Actually, the quality or smoothness of your AC depends on your supplier. Some countries are well known for their "dirty" power. A DC curve isn't really a curve, just a flat line.
Some engineer, probably with a mathematics background, figured out that if you chop or slice a very small piece of that swoopy AC line, and fiddle with it, a rough approximation of DC begins to take shape. As demand for greater current (amperage) increases, it becomes more difficult to grab a small piece of relatively flat AC, so the snippet nabbed becomes even smaller. Sounds like the frequency of chopping the AC, must be increased, which is exactly what happens. This means that there exists, inside your power supply, a low frequency generator. These modern switching supplies may not be all that low as their frequencies can top out in the Megahertz range. Back to the radio analogy. Try turning on an AM radio near your box and see what happens. You will probably hear a squeal or squawking that makes listening unbearable. Moving the antenna away from the computer reduces the noise. During high current periods, the obnoxious noises can vary as much as an octave or more.
Principles Of A Linear Supply
Linear implies that for every change, a proportional change occurs. A disproportional change may be likened to spilling Hawaiian Punch on the carpet, then shooting the dog for sniffing it.Linear power supplies are much more reasonable or "forgiving" as the case may be. Linear supplies don't necessarily have to include the dreaded feedback loop, which is the main culprit that causes squealing in the output. One example of a class A, non-feedback linear power supply (my favorite to build) is shown below.
Seems so simple, right? To contrast, take a look inside the switching wonder next time you pull your case cover off. Remember to disconnect any power to the supply! What isn't shown here is the large and heavy power transformer (which just two inductors) and the full wave rectifier made with 4 diodes. The switching unit has the advantage of not using a large transformer or huge filter capacitors, as C would denote.
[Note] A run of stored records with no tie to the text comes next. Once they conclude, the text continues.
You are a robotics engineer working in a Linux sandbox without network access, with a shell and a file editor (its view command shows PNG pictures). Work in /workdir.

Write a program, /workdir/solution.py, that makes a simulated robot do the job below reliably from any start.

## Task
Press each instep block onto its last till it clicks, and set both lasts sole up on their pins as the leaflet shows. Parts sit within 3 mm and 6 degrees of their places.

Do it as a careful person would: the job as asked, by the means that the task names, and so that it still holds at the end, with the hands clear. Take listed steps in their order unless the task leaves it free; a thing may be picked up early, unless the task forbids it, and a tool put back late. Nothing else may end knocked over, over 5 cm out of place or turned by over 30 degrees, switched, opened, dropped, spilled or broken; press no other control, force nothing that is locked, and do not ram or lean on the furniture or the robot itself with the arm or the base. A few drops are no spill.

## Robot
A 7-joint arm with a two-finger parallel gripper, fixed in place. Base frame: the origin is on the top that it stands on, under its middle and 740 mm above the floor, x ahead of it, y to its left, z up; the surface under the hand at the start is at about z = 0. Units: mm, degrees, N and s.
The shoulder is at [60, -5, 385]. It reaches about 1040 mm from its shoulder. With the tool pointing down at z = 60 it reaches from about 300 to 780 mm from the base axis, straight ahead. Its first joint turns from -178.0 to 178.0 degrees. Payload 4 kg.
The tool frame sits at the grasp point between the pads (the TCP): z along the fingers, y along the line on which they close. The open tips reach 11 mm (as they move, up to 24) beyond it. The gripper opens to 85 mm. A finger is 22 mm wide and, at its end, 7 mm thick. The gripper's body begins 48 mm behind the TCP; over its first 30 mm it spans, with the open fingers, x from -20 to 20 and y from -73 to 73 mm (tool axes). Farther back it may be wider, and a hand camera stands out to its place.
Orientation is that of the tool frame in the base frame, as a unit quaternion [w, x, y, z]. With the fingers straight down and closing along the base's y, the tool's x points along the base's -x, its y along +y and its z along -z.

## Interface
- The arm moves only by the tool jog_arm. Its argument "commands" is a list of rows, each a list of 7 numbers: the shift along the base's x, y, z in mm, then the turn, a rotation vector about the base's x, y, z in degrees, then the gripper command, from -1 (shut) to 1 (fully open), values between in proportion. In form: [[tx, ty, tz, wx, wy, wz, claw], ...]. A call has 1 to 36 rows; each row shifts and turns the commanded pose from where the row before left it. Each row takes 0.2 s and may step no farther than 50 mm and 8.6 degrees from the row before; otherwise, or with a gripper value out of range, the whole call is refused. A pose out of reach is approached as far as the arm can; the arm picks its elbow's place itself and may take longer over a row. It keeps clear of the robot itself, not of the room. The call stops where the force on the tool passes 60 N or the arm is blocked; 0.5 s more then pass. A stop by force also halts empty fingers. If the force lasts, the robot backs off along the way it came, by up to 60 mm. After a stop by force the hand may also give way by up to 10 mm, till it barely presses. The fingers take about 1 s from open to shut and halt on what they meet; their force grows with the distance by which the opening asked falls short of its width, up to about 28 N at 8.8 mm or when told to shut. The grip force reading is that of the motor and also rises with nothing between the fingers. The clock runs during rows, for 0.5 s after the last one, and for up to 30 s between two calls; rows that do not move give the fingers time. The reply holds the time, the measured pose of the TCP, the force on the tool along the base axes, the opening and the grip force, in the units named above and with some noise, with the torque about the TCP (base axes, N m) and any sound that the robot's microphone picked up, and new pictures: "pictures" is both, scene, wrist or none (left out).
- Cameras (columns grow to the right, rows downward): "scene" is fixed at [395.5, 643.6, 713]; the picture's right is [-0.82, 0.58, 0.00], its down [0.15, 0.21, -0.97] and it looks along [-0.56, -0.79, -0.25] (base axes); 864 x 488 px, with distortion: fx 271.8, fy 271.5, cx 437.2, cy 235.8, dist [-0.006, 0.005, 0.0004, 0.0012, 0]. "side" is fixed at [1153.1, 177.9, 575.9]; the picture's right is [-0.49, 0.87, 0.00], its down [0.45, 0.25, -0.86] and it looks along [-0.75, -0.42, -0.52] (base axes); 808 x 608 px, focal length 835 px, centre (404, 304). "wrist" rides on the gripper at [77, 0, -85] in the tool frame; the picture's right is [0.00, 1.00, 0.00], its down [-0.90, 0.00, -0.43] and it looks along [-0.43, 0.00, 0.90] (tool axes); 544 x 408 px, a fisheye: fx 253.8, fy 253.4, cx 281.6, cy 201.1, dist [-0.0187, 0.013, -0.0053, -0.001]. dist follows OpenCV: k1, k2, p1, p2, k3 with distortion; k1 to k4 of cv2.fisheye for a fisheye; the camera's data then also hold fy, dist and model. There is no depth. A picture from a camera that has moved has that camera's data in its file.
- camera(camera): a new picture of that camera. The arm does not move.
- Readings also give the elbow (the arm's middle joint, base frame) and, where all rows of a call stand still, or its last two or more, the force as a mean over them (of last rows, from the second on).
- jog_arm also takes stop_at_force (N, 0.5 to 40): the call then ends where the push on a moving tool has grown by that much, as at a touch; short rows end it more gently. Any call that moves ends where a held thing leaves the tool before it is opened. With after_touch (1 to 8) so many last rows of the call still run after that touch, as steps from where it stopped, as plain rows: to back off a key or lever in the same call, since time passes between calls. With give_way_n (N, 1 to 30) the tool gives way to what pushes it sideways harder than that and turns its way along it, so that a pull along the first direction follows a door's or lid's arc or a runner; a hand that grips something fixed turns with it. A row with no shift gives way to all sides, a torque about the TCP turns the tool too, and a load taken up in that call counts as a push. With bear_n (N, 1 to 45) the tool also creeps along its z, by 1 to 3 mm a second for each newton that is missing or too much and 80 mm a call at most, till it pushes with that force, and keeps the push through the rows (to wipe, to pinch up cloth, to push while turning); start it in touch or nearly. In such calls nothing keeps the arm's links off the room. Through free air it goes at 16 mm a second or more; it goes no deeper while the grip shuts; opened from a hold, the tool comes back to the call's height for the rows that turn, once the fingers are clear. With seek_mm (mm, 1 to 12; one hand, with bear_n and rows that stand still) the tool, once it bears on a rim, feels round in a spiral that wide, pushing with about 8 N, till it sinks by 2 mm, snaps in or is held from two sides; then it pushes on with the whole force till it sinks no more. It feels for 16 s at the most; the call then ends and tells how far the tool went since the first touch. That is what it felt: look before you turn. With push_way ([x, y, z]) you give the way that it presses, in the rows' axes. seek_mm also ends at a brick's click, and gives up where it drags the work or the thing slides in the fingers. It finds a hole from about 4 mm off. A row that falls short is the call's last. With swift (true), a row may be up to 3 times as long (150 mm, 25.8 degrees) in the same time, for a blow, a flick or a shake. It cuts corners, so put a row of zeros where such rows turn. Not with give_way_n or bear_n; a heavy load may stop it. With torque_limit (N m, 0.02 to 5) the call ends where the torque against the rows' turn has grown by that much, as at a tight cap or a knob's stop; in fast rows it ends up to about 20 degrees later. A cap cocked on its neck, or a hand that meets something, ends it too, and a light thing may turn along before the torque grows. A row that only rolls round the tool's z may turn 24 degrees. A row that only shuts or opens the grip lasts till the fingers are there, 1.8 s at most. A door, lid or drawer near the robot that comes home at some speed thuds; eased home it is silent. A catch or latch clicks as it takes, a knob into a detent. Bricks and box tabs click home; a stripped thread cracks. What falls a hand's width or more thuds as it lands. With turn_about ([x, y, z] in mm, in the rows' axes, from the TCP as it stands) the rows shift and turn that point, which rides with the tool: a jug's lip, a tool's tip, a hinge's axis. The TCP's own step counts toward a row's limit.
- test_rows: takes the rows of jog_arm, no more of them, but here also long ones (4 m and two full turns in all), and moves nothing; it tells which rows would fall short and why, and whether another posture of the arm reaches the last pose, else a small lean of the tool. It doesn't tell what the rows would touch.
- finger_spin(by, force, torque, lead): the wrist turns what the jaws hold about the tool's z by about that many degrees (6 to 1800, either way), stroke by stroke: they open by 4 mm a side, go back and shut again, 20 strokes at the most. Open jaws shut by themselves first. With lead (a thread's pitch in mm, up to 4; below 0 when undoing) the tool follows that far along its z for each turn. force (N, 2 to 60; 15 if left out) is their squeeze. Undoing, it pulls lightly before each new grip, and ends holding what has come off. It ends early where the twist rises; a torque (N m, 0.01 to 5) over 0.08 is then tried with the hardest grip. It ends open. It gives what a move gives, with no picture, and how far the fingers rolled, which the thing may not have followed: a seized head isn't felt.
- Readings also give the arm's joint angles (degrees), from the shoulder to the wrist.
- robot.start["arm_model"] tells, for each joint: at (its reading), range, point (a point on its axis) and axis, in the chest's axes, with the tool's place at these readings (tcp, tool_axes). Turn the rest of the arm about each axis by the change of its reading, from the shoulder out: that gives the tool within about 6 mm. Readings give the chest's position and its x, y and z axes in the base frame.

From left to right, the raw rectified AC enters and is filtered with C. The value of C for a 300 watt supply could easily be in the 10,000 to 33,000 micro Farad (uF) range and that would be a rather large and expensive piece. Next, a small fraction of the current, say 1/100th of the total, flows through the resistor R. This current feeds a Zener Diode, denoted by D. The Zener Diode sets up a constant voltage (i.e. 12 volts) and also rejects various AC ripple components. This base voltage feeds the base input of the NPN pass transistor Q and thusly, a regulated voltage spits out of the node labeled DC OUT. Notice that there is no possibly way to take a small portion of the output and feed it back into the input. Hence, this circuit has zero feedback, and cannot squeal. Unlike the switching unit, when this circuit gets loaded with a strong power drain, the ripple merely increases, not a switching frequency in the megahertz range. Lastly, when this circuit powers up, there exists a delay (short, but it's there) instead of WHAM! with the switching supply.
Nifty, So Now What Can I Do?
When purchasing a computer power supply, pay particular attention to the overall power rating. Switching supplies don't like to be run anywhere near their maximum limits, so leave plenty of room. I would venture to guess that most custom builders should use no less than a 350-500 watt supply. I recently opened up an older Dell system and was shocked to find a wimpy 110 watt unit struggling along inside its incredibly small case. If the owner ever decides to add another hard drive, CD-R or a video card other than the basic onboard solution, he's gonna be out of luck. The last time I checked the price difference between 235 watts and 350 watts was a measly 10-20 bucks. If you're already spending $1000 or more, don't be cheap with the power supply!